After meeting Gandhis, is Prashant Kishor joining Congress?

New Delhi: A day after a high-level meeting with Congress’ chief Sonia Gandhi, party leaders Rahul Gandhi and Priyanka Gandhi, speculations are on the rife that ex-poll strategist Prashant Kishor is given an offer to join the party in a top-rung post, reports said.

Touted to be about the ensuing general elections in Punjab and Uttar Pradesh, the meeting at Rahul’s residence was said to be about the Gandhis offering Kishor a ‘significant position’ in the party, NDTV reported quoting sources.

He is known to have been given three days by the party leadership to decide on the same.

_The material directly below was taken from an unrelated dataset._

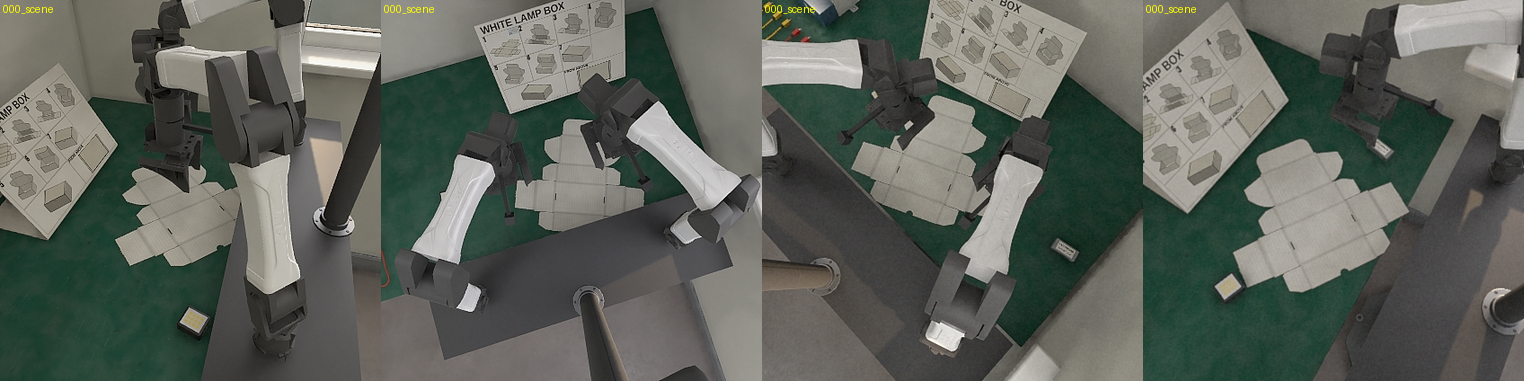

Reports had earlier linked the Kishor-Gandhis’ meet to the Congress turmoil in Punjab, where the party is struggling to broker peace between its top two leaders – Chief Minister Amarinder Singh and his rival Navjot Singh Sidhu – ahead of next year’s state polls.

Earlier last month, Kishor had two high-profile meetings with Nationalist Congress Party (NCP) chief Sharad Pawar where talks of a combined opposition strategy to take on the BJP in 2024 took place.

Kishore’s role has been transformative in several parties’ victories in their respective states. In May, he added Trinamool Congress (TMC) and Dravida Munnetra Kazhagam (DMK) wins into his impressive portfolio of election strategy. However, a day after the results, he said that he was “quitting the space”.

Previous stint as politician

Currently, Prashant Kishor holds almost a cabinet rank in the place of Punjab chief minister Capt. Amarinder Singh’s principal adviser.

Previously, Kishore donned a political hat when he joined the JD(U) and was elevated to the party’s Vice President post, before being kicked out by party chief Nitish Kumar after a fallout.

Kishor on Congress

It is noteworthy that one of the rare blots in Kishor’s career was the Uttar Pradesh elections in 2017, where his famed campaign strategy failed to help the Congress-Samajwadi Party alliance come to power. In May, Kishor remarked that Congress is a “100-year-old political party and they have their ways of functioning”.

Kishor had also suggested that “the Congress must introspect where it is going wrong”.